Mêmes échos chez son autre soeur, Yolande, entendue mardi. Si son frère était quelqu’un de «réservé», il était «toujours là» pour elle.

«C’est lui qui a sauvé ma vie après Dieu», a-t-elle raconté, faisant référence à un épisode de maladie qu’elle aurait vécu dans les années 1990. Alors chauffeur de taxi, Pierre Coriolan l’aurait accompagnée dans son véhicule jusqu’à l’hôpital.

Les avocats des policiers et de la Ville de Montréal ont pour leur part profité du passage de Mme Coriolan pour l’interroger sur sa famille, ses fréquentations. S’ils se connaissaient bien, pourquoi M. Coriolan ne parlait-il pas plus souvent de sa fille, Christelle, ont-ils demandé?

Ils ont également interrogé les témoins sur le mode de vie de M. Coriolan, sans emploi. M. Coriolan avait-il vécu une chute libre dans les mois précédant son décès qui pouvait expliquer sa détresse le soir du 27 juin, ont-ils renchérit.

Épisode de détresse

Au moment de sa mort, M. Coriolan vivait un épisode de détresse. Dans un témoignage récolté par le BEI et présenté à la cour, un intervenant de la Fédération des OSBL d’habitation de Montréal, Jean-Philippe Tremblay, affirme avoir discuté avec M. Coriolan dans les années précédent son décès. Il décrit un homme «poli et respectueux, pas agressif».

Selon lui, toutefois, des locataires de l’immeuble à logements où vivait M. Coriolan avaient précédemment déposé des plaintes pour «comportement dérangeant» de la part de l’homme de 58 ans.

L’un des voisins de M. Coriolan, Luc White, a aussi témoigné mardi. «Quand il sautait sa coche, je l’entendais», a-t-il dit de son voisin du haut. Mais quand il croisait M. Coriolan dans l’appartement, le témoin n’a jamais eu peur, a-t-il avancé.

«Il n’était pas agressif», a signalé M. White.
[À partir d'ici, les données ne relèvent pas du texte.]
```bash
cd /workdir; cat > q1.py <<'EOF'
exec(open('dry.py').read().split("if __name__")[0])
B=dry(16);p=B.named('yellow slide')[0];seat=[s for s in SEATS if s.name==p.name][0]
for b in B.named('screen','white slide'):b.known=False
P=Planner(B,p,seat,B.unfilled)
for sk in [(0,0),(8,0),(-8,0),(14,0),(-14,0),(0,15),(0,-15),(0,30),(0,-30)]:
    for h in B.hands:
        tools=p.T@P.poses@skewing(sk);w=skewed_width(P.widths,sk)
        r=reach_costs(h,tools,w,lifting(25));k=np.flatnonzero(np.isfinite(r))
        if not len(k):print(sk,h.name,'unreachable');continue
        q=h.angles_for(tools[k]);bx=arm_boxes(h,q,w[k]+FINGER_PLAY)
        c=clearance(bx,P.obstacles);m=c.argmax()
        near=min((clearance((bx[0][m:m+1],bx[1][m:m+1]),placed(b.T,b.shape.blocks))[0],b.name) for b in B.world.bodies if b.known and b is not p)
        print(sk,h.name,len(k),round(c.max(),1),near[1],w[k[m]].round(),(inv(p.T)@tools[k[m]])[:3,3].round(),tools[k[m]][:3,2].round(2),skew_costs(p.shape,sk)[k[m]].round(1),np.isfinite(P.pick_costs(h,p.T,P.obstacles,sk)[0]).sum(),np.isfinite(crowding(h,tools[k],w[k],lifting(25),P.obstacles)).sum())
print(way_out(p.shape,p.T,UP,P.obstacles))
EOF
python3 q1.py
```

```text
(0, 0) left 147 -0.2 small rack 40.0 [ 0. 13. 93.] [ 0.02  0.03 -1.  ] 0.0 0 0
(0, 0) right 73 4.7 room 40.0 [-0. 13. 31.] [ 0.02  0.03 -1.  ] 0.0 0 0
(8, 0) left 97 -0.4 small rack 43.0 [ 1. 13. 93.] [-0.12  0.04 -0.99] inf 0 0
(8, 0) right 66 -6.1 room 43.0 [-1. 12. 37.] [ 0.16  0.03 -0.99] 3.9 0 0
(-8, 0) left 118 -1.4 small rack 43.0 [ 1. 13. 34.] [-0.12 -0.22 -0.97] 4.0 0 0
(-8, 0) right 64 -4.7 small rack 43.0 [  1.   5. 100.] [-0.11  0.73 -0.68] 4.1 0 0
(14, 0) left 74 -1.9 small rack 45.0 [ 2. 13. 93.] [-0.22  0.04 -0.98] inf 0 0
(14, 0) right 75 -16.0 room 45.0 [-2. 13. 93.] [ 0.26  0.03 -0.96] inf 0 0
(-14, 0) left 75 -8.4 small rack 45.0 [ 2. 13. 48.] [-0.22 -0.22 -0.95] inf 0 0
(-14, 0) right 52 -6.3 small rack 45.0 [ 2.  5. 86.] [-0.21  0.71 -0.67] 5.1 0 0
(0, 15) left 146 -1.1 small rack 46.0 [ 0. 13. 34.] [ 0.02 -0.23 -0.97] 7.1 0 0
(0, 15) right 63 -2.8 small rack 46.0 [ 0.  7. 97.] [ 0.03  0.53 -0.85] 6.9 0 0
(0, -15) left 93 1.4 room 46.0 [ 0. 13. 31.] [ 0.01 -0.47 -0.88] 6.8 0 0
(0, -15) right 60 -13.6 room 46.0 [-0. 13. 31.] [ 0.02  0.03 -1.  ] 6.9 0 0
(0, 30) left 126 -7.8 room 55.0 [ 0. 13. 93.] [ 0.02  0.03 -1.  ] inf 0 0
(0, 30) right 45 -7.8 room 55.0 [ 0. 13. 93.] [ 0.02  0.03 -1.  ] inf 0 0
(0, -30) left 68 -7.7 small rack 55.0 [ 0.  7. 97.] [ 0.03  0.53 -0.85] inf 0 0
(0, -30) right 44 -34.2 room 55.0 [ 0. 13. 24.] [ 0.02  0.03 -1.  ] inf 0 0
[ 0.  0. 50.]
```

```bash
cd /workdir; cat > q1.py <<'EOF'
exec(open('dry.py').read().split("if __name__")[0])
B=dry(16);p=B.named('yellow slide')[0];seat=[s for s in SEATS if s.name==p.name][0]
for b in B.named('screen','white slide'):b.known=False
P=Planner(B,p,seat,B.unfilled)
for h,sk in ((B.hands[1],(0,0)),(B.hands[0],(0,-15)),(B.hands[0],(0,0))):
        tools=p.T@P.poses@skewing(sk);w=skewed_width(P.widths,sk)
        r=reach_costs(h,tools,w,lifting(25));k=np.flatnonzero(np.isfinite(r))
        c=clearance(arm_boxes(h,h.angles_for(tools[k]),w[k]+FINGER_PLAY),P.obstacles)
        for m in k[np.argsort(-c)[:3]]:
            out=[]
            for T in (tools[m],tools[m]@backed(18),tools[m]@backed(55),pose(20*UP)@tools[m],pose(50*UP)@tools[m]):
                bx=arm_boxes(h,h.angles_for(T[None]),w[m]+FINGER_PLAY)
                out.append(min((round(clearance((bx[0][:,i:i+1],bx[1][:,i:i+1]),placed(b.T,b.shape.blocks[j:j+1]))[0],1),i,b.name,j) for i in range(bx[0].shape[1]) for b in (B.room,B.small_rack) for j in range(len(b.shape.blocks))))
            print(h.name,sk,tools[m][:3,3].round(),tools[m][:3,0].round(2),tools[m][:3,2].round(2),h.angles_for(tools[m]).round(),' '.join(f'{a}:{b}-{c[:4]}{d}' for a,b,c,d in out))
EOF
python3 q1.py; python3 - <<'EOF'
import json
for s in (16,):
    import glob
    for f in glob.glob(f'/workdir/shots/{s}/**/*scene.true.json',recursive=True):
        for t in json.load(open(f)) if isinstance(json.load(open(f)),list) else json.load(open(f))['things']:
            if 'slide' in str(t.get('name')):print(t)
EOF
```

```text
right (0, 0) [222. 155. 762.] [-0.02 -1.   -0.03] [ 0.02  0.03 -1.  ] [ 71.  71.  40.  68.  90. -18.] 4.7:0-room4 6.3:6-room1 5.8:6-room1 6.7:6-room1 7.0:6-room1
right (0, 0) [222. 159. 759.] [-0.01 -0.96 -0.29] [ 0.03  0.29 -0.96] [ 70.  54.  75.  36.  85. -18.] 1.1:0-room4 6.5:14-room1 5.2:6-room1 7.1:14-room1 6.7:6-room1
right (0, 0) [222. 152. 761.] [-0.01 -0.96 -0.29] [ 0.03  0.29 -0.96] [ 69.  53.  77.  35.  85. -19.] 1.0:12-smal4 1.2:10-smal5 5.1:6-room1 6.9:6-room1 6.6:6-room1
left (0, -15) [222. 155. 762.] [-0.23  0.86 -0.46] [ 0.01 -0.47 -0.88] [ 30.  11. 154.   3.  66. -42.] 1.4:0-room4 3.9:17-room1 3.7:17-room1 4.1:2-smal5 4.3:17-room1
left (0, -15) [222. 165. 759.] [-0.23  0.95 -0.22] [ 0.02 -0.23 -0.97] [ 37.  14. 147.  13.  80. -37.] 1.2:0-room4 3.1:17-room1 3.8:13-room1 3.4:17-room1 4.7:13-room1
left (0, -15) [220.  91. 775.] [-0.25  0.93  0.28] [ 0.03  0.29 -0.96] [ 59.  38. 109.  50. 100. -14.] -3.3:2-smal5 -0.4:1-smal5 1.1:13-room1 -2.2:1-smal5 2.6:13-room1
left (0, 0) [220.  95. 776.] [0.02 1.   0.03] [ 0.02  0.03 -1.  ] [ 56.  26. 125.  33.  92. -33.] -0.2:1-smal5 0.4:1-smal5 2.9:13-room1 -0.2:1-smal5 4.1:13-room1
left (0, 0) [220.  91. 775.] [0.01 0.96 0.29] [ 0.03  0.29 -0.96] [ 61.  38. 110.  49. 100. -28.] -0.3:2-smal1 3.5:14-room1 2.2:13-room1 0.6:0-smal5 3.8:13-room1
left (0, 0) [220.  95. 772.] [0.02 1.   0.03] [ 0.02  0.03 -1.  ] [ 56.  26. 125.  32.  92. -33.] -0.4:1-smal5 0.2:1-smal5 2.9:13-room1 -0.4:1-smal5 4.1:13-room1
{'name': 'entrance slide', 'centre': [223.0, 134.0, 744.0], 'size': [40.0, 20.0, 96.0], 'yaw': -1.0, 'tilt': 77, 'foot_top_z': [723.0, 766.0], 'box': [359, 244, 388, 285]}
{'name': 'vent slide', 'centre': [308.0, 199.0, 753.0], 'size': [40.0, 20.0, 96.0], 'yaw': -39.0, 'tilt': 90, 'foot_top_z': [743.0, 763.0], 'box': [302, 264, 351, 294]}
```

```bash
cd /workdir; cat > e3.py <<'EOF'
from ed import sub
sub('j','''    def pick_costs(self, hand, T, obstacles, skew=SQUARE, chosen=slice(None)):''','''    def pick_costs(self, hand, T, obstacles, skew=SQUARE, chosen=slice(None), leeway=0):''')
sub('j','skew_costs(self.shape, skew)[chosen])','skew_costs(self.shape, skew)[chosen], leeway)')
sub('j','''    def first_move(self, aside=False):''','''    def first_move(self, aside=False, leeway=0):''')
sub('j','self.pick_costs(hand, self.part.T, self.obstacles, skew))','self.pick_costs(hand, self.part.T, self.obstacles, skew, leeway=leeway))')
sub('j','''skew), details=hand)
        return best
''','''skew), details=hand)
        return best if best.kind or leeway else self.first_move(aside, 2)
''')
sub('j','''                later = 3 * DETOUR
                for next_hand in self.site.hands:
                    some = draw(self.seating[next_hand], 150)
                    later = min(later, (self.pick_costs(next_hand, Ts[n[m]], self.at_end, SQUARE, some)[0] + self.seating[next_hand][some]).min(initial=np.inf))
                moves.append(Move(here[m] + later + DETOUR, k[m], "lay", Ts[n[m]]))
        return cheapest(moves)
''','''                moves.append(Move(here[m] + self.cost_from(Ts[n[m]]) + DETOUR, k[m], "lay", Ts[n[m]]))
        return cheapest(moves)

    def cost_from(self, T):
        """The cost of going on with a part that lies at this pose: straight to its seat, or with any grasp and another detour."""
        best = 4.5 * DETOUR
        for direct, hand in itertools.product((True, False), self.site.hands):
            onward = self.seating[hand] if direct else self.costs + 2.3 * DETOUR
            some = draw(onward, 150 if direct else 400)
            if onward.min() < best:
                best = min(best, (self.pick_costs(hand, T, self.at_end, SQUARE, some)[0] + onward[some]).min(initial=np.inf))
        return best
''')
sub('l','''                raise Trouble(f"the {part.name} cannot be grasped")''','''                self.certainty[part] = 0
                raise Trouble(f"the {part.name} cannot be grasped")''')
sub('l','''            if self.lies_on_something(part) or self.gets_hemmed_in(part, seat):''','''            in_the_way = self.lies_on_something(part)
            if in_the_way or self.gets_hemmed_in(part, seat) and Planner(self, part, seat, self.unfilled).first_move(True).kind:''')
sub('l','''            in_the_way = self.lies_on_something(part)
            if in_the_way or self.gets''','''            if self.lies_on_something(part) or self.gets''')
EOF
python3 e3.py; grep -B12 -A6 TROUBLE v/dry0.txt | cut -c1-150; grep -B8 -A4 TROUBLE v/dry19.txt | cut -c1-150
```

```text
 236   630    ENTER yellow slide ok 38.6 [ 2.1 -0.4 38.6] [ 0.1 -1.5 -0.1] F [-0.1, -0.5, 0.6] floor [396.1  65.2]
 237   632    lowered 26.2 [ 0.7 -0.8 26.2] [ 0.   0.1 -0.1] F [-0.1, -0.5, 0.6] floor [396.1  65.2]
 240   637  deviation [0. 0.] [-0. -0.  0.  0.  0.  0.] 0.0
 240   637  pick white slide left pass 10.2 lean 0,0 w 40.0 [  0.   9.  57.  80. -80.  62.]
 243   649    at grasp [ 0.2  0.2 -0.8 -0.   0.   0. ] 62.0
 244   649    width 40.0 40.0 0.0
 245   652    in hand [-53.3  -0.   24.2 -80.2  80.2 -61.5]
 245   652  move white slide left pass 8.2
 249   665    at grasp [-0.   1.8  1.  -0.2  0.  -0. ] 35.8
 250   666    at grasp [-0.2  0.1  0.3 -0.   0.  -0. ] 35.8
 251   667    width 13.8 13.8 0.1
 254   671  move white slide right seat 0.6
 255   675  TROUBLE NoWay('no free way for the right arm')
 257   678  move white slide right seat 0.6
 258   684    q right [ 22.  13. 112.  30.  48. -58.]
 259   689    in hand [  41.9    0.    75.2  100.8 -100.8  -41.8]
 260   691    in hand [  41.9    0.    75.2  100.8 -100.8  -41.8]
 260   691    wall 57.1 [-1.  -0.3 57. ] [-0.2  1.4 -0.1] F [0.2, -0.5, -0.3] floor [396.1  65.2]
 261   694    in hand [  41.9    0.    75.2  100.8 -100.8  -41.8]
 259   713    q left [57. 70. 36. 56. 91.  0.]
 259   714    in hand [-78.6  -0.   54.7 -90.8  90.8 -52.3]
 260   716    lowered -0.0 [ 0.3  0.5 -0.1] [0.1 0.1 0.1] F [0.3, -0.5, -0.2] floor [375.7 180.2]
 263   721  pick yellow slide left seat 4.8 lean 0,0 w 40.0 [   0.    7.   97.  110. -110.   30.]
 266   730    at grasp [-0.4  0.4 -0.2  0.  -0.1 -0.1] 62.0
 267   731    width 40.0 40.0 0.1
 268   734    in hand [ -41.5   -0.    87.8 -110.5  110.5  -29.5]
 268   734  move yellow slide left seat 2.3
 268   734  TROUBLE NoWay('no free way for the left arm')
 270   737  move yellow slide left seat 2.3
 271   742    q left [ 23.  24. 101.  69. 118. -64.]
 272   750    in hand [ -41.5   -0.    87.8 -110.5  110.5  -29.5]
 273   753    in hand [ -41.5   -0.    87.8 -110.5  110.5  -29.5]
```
Lundi, une experte-toxicologue avait soutenu qu’un «taux thérapeutique élevé» de cocaïne avait été repéré dans le sang de M. Coriolan à sa mort. Lizaline et Yolande Coriolan soutiennent qu’elles n’avaient aucune connaissance de problèmes de consommation chez leur frère.

Sept détonations

Un expert en balistique, Gilbert Desjardins, avait lui aussi témoigné au Palais plus tôt mardi matin afin de reconstituer le déroulement de la scène.

Selon lui, les policiers présents ont déchargé sept tirs – de pistolet, de lance-grenades et de fusil à impulsion électrique – en 25 secondes au troisième étage de l’immeuble de la rue Robillard où Pierre Coriolan s’est fait abattre.

Parmi ces coups de feu, trois tirs de pistolet en moins d’une seconde.

Les audiences devant le coroner se poursuivront au moins jusqu’à la semaine prochaine, à Montréal.